Couldn’t you just jump off the ISS with a parachute?
No. It’s in orbit.
Someone else mentioned KSP, you could read Its Only Rocket Science for a plain English explanation of how the physics of this stuff works. Its short and well written.
SHORT EXPLANATION
An object in motion stays in motion.
Gravity pulls smaller things in towards bigger things.
So when a small object is zipping near a big object, it will try to pull it in, but the two velocities (direction and speed combined = velocity) are going to fight each other.
If an object is moving at the right velocity the two kind of cancel out where it just enters a loop around the big object. This is an orbit. Imagine if the planet was to your left. You're moving forward, planet's sucking you in to the left. If the two are equal, the average of the two would be you moving diagonally. Now what happens if you make a bunch of, like, microscoping diagonal moves? Its a curve. So you do a loop around the big object.
Jumping from the ISS wouldn't work because the ISS isn't like some plane that's flying. Rockets in general, in space, don't work that way. The only reason objects slow down when you cut fuel on Earth is air resistance, water resistance, ground resistance. Friction. Stuff "pushing back" on them, and over time that pushing back slows them to nothing, like when you let off the gas and the car coasts to a stop. In space there is nothing to do that, so you just burn fuel to get up to a certain velocity and then you'll keep sailing that way forever unless you flip the rocket around and burn in the opposite direction (cancel one velocity out with the other). This applies to things on the ISS, too. If a person pushed themselves off of the ISS, they'd drift away forever, but they'd still be orbiting at the same speed. It doesn't work that way on the ground when you jump out of a plane because that air's hitting you and you don't have a jet engine behind you to keep punching through it.

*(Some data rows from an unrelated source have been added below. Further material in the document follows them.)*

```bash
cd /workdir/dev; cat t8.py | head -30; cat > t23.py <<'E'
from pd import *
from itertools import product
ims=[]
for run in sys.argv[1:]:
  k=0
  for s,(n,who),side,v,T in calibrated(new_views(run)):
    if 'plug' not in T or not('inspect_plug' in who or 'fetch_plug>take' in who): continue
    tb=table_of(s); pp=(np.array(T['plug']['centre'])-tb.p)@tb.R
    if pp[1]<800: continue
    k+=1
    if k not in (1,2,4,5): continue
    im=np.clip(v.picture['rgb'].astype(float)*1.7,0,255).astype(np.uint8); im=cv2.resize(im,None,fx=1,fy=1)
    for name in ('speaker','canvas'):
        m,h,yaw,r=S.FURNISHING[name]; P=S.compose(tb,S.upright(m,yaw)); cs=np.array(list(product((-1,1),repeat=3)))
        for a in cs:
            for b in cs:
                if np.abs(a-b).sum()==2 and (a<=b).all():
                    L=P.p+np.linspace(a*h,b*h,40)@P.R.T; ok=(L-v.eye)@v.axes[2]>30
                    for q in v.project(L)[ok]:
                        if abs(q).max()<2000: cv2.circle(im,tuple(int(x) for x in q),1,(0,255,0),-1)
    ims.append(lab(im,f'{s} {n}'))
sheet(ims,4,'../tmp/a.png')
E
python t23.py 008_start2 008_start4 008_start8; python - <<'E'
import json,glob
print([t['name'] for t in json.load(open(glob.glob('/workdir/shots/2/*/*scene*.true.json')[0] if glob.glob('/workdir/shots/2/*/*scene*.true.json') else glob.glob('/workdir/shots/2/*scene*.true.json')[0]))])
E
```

Again, with air/water/ground to slow you down, you have to keep applying fuel and will coast to a stop if you don't. Moving costs fuel, slowing down is free. In space, it costs fuel to get on a velocity and get off of it, but the moving itself is free. Imagine a car where you only have to touch the gas to speed up, and it only burns fuel when you touch the gas/brakes.
The only difference between a space station and a rocket is that the rocket has to punch its way through the atmosphere. In principle you could slap an engine on a space station and move it around. They do have small rockets to station-keep (correct small errors that over time get them out of orbit). Rockets are shaped the way they are to be aerodynamic for punching through the Earth's atmosphere, minimize air resistance. In space it doesn't matter, you can build things in any shape you want.
You've seen astronauts in the manned maneuvering units (throne-like jetpack-like things), right? They're in orbit too.
You mentioned reentry and burning up. Things burn up due to air friction. You'd have to be going pretty fast to burn and pretty long for it to matter, but something in space isn't going to burn until it's entered the atmosphere (not in space anymore).
What made Newton remarkable was that he took the common sense idea that things fall down , combined it with these orbits everyone knew about, and realized it could all be explained by the same force. Before him Aristotle taught that objects want to "fall" (get sucked in to the center of the universe, meaning Earth) and the heavier ones sink or whatever (so earth gets on the bottom, water sits on it, air sits above it). Celestial bodies were assumed to move about the Earth in circular motions rather than falling. They were just DIFFERENT. There's some thing about them being embedded in spheres of clear glass-like stuff.
After Copernicus and Galileo prove (using the Phases of Venus) that the Sun has to be at the center, Newton realizes that there is no fundamental difference between celestial bodies physics and physics down here. Instead it's all based on gravity that big sucks in little, and he comes up with our understanding of an orbit that we know now.